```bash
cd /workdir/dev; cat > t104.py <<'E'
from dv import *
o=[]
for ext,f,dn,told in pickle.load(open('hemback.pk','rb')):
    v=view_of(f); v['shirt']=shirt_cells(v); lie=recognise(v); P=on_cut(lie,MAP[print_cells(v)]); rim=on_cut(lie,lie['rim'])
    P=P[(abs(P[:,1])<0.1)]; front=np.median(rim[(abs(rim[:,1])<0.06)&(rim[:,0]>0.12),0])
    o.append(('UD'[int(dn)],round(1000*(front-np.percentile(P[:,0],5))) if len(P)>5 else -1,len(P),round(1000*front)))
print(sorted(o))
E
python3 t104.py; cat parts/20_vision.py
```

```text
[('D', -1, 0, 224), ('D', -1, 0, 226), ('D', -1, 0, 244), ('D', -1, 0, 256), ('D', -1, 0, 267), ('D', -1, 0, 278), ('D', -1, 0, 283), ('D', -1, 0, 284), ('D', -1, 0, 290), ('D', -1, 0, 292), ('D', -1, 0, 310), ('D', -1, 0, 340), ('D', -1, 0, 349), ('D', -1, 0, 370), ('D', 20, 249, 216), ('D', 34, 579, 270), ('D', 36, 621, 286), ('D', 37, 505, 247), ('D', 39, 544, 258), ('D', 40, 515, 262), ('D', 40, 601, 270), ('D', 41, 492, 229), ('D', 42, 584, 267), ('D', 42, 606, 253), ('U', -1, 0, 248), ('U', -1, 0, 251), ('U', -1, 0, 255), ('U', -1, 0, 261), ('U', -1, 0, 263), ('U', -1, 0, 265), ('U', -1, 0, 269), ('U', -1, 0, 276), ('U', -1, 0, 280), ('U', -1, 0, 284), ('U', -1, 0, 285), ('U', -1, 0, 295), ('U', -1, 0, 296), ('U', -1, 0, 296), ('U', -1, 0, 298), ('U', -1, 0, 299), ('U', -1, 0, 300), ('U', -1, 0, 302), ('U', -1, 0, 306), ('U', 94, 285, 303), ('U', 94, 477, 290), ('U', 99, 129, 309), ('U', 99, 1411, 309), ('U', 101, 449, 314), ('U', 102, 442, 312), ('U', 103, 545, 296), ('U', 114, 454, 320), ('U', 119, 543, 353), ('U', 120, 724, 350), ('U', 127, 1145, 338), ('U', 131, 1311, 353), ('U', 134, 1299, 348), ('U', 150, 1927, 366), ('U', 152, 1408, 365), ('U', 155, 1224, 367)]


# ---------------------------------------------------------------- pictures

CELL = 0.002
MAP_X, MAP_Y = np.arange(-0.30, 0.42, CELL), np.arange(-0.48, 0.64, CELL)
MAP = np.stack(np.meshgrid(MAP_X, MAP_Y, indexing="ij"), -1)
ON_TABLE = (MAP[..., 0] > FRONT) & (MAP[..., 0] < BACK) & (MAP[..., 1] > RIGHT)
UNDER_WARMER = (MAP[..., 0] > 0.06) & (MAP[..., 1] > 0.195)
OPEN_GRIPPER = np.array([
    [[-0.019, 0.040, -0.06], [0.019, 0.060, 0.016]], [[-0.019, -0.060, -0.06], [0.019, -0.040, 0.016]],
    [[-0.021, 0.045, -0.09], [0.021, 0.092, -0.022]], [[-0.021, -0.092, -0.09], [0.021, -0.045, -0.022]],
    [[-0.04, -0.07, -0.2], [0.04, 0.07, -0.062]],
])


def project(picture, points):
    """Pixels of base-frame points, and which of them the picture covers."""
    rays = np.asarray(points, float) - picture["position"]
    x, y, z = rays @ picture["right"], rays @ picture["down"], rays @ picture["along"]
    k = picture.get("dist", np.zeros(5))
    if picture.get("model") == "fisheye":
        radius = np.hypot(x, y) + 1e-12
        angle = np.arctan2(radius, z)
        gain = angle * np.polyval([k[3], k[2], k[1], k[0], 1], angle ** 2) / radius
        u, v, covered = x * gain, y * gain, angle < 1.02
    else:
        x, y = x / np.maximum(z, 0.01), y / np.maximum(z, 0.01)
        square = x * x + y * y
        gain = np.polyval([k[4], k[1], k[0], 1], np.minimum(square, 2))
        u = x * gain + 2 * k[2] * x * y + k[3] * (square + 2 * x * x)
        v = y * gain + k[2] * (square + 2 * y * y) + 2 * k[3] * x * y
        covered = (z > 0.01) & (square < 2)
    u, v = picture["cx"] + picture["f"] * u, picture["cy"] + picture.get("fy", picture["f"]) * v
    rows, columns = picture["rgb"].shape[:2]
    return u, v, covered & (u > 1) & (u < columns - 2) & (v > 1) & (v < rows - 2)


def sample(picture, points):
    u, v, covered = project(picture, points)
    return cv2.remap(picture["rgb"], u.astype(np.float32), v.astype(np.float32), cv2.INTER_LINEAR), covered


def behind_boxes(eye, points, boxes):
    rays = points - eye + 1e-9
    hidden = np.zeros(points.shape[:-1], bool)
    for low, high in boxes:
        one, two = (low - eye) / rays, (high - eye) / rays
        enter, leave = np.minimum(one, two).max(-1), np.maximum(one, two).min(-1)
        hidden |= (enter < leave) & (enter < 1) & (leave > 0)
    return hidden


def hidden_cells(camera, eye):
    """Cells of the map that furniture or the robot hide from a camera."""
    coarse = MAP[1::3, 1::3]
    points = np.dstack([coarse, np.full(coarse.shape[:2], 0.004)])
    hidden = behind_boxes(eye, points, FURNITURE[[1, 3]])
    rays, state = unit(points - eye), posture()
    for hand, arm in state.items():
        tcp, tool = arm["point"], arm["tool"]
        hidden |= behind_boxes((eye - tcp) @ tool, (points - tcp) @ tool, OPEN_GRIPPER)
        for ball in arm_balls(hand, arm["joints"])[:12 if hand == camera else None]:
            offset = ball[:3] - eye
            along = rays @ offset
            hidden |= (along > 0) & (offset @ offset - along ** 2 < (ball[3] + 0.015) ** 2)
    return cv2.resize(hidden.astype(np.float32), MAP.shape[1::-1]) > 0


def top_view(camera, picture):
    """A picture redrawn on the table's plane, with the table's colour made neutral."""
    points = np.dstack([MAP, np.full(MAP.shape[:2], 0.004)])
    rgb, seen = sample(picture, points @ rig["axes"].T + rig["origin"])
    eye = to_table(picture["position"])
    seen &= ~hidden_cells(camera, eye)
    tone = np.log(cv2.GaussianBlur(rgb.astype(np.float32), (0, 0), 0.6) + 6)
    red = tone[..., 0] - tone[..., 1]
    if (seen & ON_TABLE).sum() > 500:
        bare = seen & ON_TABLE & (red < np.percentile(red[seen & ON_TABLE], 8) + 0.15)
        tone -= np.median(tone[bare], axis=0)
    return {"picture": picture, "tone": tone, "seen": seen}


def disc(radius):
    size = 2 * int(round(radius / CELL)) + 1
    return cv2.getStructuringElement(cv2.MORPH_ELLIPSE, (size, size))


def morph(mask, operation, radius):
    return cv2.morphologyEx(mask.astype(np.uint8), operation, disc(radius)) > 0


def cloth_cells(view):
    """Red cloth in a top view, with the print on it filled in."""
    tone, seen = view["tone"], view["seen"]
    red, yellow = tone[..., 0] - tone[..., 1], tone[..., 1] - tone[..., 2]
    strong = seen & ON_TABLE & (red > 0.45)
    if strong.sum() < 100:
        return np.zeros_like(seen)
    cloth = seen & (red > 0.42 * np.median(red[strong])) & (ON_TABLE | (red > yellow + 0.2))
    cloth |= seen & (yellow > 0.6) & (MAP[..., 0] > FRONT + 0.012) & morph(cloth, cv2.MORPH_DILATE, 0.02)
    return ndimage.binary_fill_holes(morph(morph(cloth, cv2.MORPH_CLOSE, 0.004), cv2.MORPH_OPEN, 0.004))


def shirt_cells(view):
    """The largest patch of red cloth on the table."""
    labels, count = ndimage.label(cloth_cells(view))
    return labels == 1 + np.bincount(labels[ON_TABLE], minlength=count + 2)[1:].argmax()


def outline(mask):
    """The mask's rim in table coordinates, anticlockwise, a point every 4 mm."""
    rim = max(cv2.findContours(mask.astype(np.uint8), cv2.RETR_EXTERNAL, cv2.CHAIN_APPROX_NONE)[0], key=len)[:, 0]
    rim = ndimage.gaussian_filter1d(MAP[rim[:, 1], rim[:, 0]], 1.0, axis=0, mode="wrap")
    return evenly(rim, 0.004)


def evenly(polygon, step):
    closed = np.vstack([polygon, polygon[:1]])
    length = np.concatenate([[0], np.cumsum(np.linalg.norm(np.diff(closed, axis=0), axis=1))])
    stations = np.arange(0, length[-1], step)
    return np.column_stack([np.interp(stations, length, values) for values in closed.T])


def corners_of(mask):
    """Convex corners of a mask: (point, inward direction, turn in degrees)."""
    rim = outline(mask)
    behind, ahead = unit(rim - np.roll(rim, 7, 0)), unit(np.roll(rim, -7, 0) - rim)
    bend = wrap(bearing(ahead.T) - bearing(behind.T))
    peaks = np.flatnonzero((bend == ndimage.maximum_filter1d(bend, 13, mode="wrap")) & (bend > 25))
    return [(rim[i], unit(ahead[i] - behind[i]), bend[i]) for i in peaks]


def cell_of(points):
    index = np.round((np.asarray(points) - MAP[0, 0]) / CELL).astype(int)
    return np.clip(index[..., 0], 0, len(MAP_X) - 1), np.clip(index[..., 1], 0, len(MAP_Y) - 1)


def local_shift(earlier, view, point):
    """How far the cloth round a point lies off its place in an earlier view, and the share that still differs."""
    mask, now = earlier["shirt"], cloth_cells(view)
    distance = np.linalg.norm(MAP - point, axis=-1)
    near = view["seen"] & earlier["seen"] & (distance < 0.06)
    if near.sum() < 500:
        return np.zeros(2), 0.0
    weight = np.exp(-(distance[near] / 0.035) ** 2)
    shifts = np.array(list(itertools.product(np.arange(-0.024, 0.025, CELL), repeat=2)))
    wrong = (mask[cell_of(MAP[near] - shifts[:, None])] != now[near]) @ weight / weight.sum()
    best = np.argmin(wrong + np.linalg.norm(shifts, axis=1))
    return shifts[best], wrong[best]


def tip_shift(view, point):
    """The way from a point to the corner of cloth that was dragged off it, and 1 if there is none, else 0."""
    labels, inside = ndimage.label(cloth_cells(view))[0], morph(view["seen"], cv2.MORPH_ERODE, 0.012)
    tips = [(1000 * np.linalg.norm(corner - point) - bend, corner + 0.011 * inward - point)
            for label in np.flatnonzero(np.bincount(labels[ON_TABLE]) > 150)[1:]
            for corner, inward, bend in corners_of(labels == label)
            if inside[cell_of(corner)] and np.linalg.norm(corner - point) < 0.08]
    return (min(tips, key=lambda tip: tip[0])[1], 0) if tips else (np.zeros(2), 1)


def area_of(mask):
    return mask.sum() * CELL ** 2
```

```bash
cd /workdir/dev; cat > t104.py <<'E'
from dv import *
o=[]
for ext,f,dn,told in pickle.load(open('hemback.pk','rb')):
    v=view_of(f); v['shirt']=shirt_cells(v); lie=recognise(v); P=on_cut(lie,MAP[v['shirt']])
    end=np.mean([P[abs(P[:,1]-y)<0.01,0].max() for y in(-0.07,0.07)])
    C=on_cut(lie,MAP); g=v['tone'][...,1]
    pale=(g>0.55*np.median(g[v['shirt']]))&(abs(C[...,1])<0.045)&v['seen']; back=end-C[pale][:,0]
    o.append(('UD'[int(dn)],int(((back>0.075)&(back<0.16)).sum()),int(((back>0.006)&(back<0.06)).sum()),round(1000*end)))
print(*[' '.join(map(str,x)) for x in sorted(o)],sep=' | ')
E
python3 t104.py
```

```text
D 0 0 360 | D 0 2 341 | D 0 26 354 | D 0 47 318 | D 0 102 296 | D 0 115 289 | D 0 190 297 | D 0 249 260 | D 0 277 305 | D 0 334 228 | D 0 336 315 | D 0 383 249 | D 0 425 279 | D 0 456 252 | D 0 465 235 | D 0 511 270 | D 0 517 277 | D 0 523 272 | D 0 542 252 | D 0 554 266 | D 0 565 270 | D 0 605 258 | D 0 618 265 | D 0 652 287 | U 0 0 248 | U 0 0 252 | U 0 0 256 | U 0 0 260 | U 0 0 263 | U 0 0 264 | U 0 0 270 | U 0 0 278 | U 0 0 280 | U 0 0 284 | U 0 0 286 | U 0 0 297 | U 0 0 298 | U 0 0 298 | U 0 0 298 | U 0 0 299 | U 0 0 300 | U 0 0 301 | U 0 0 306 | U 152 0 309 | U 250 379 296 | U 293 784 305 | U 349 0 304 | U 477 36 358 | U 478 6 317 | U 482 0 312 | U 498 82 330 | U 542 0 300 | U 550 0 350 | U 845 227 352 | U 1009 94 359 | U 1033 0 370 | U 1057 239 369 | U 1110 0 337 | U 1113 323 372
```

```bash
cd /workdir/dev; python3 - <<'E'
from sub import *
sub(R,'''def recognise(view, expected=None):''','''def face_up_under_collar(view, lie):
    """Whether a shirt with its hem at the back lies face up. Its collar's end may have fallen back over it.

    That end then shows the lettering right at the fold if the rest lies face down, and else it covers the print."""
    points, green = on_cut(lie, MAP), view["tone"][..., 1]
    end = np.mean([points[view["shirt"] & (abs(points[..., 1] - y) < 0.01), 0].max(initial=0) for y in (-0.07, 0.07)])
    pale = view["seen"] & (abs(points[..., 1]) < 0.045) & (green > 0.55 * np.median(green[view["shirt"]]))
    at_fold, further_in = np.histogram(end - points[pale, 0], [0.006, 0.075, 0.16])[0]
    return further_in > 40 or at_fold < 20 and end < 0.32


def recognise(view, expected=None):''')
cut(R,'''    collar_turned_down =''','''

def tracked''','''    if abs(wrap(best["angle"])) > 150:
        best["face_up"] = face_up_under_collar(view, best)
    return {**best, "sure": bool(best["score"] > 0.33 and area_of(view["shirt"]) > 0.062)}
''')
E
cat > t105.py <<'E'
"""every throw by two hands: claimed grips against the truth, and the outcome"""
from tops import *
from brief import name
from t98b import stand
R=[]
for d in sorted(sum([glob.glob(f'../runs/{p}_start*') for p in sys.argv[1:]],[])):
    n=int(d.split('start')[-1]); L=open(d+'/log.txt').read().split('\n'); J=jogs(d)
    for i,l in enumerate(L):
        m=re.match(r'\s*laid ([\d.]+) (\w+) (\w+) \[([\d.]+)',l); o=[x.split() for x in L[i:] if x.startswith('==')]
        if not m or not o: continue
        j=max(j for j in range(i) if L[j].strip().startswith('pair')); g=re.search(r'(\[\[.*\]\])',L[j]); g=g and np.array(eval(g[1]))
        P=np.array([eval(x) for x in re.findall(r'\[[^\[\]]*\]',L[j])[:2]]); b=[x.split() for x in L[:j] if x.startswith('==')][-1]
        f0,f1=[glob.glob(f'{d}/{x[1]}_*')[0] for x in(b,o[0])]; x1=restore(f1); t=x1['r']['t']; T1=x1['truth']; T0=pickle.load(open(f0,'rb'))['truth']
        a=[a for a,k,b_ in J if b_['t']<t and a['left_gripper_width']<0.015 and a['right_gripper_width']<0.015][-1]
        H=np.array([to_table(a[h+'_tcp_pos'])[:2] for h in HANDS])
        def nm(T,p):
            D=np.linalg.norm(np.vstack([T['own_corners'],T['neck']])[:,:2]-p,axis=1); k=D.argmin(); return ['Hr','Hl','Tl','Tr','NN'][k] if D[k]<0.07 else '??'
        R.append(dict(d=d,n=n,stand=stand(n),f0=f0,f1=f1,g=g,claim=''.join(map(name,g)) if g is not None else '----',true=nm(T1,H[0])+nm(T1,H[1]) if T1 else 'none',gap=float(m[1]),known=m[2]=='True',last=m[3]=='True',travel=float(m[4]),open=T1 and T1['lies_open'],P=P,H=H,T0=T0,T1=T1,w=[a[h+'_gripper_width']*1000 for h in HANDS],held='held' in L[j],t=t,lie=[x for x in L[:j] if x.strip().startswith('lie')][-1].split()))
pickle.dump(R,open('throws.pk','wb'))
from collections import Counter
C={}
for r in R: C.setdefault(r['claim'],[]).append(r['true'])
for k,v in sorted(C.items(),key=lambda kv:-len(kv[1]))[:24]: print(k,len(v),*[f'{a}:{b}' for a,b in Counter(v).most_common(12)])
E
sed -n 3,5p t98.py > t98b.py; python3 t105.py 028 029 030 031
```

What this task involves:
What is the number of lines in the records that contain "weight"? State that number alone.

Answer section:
2